As to exogenous shocks, at least in this context, I think it would be easier to try and come up with an instrument for competition, because I am slightly pessimistic as to the possibility of finding a natural sock to competition that is not only large enough, but also exogenous, and preferably affecting only some countries and not others (for example, the 2009 reform in the EU of competition law that I looked into did not prove exogenous enough)
Very interesting post. It would be relevant to identify causation or correlation between corruption and other phenomena. However, I am a little bit skeptical about the feasibility of that task. One of the main difficulties related to the theme refers to measurement of corruption. When can corruption be considered higher? When more companies pay bribes or when more public officials receive them? When the (individual or total) value of bribes is higher, regardless of the number of payers and receivers? Or should all factors be considered jointly?
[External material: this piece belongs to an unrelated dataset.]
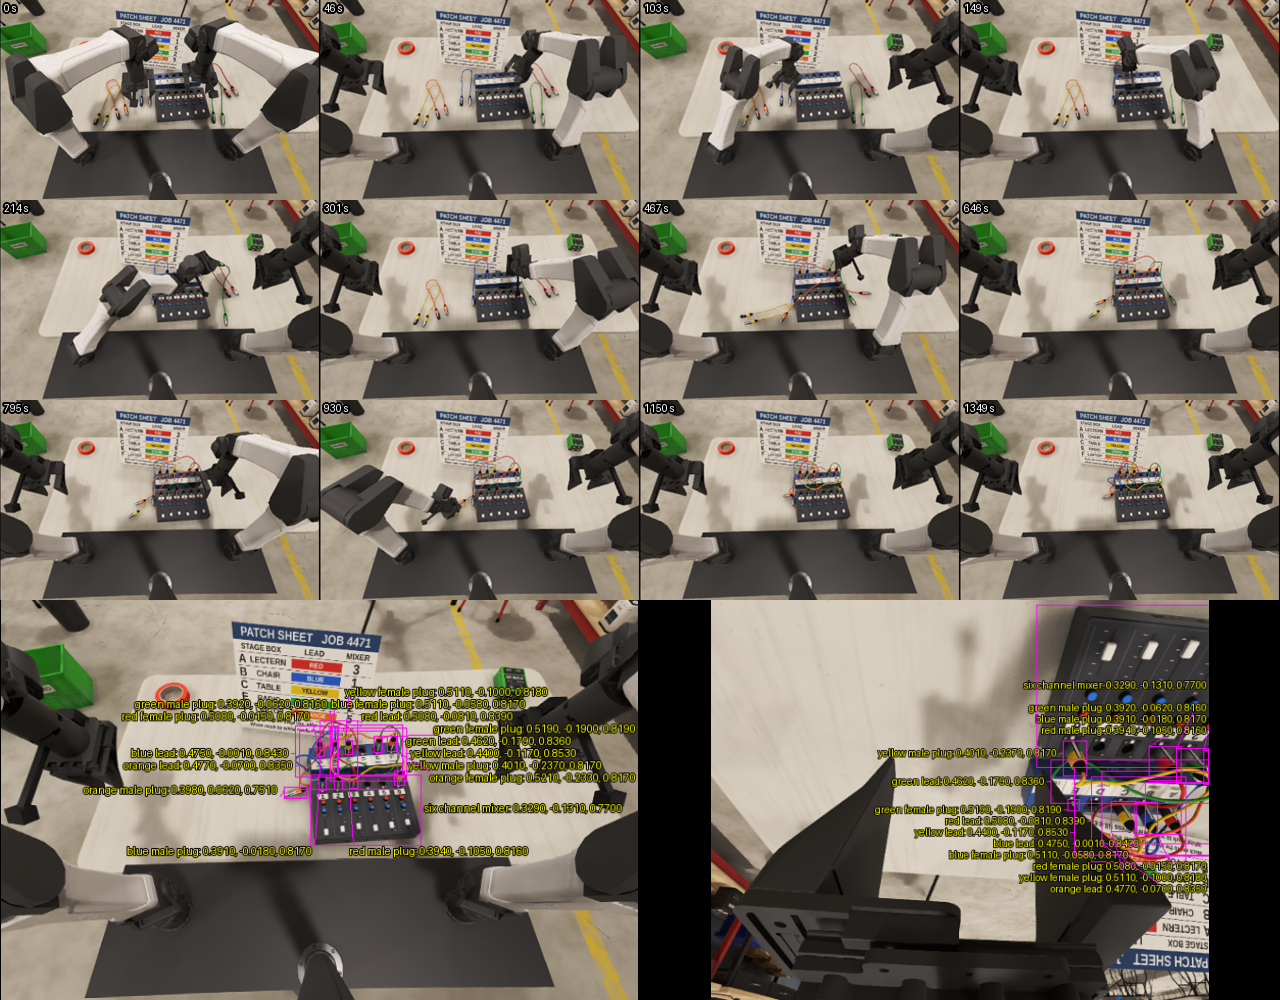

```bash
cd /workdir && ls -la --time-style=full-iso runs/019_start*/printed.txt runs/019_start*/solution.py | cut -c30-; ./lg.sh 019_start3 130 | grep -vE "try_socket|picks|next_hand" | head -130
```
From my point of view, corruption is like a mutant virus. It easily adapts to any kind of environment, democratic or not, liberal or statist, with or without concurrence. It only changes some of its characteristics.
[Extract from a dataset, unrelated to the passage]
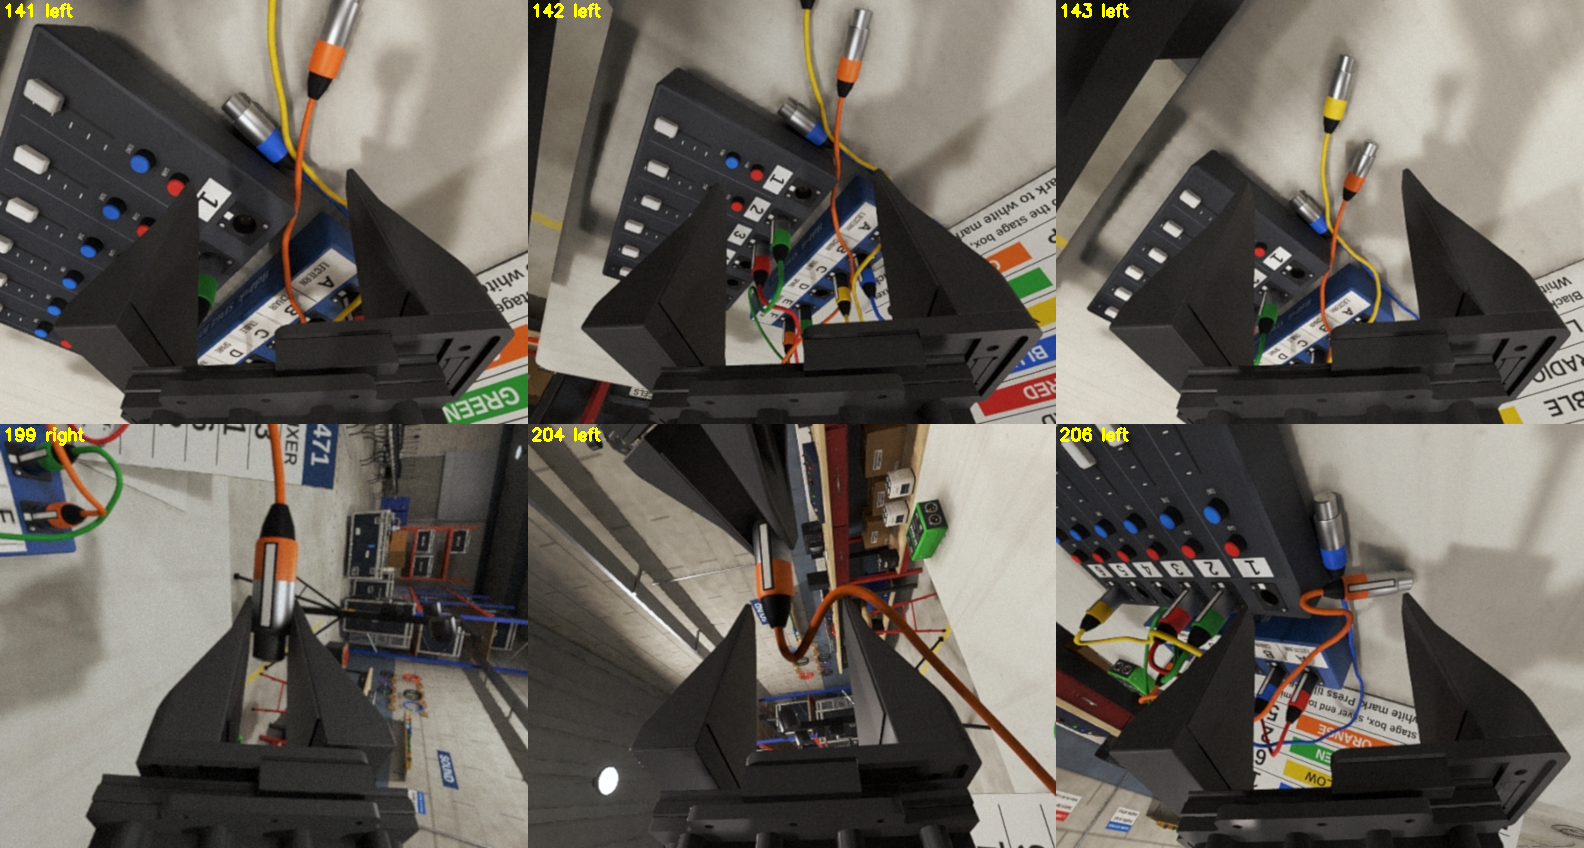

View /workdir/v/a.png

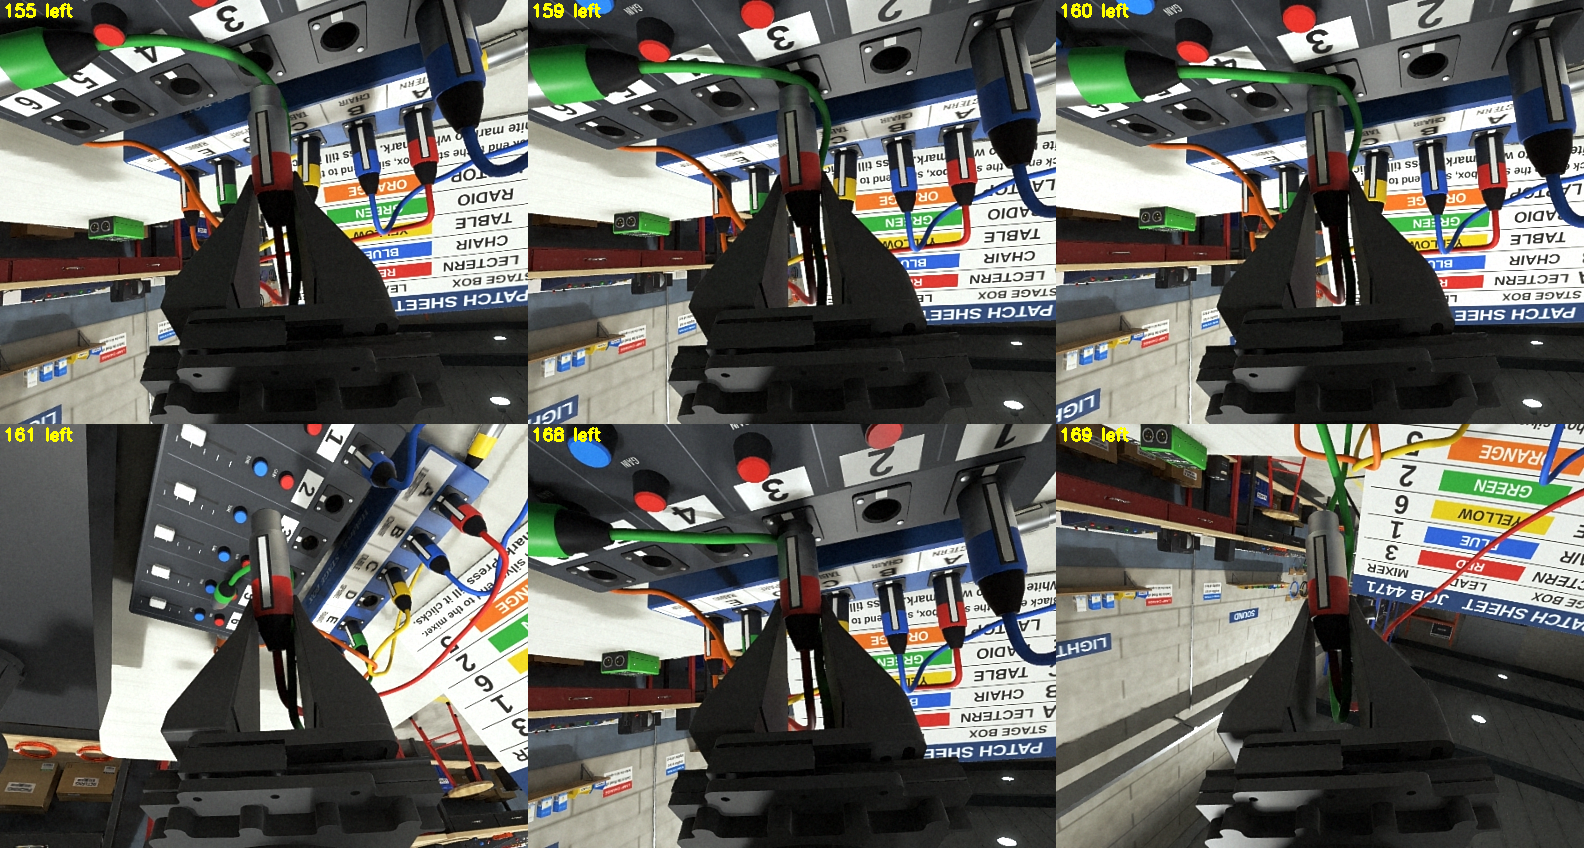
Thanks Rodrigo, that’s a great point. I do control for several features that may be affecting corruption independently from competition, to get closer to causality, but I agree that it’s unlikely that we will ever be able to catch everything. The point about measuring corruption is also interesting. The current measure that I used is either binary, whether a specific firm did or did not make informal payments in a specific year; or the actual sum of payment/s that were made as a percentage of the firm’s sales, where that data was available. I certainly agree that our interpretation of corruption should be sensitive to the measure used – a lot of firms making small frequent payments to public officials is a different social phenomenon than a few firms making large payments. I don’t have a good intuition which is worse, but I imagine that you would agree that both are significant manifestations of corruption
Dear Haggai Porat,
A nice piece which opened a discussion in general and it may lead to more rigorous inquiry in in research circles. I want to add one more point based on the experience in the Indian ‘open’ markets. India embraced globalization post WTO and opened its markets. One of the sectors I would like to talk about is telecom. India is one of the countries where data revolution is happening (you will realise this if you check the sale of mobile phones and internet connections).
That said, the mobile service players (who are four or five) seem to have systematically made a cartel in the guise of market competition (which I feel is doubtful). Apart from other types of corruption, this cartelisation is another method to reap windfall profits. This can also be looked into in due course of time. Good Luck. Am a journalist and a PhD candidate in corruption based in Bengaluru, India
Haggai – this is excellent original work! Finding different statistical significance’s between market competition and the kind of corruption is very insightful. Building on the limitations you’ve stated with the World Enterprise Survey, I am wondering if you have any similar concerns with the methodology of the Investment Climate data itself. Are there any incentives for businesses to over or under report these measures? Also wondering about how the survey respondents are selected? The other thought is the relevance to developing countries where the economies are still largely informal, and perhaps face different categories of payments.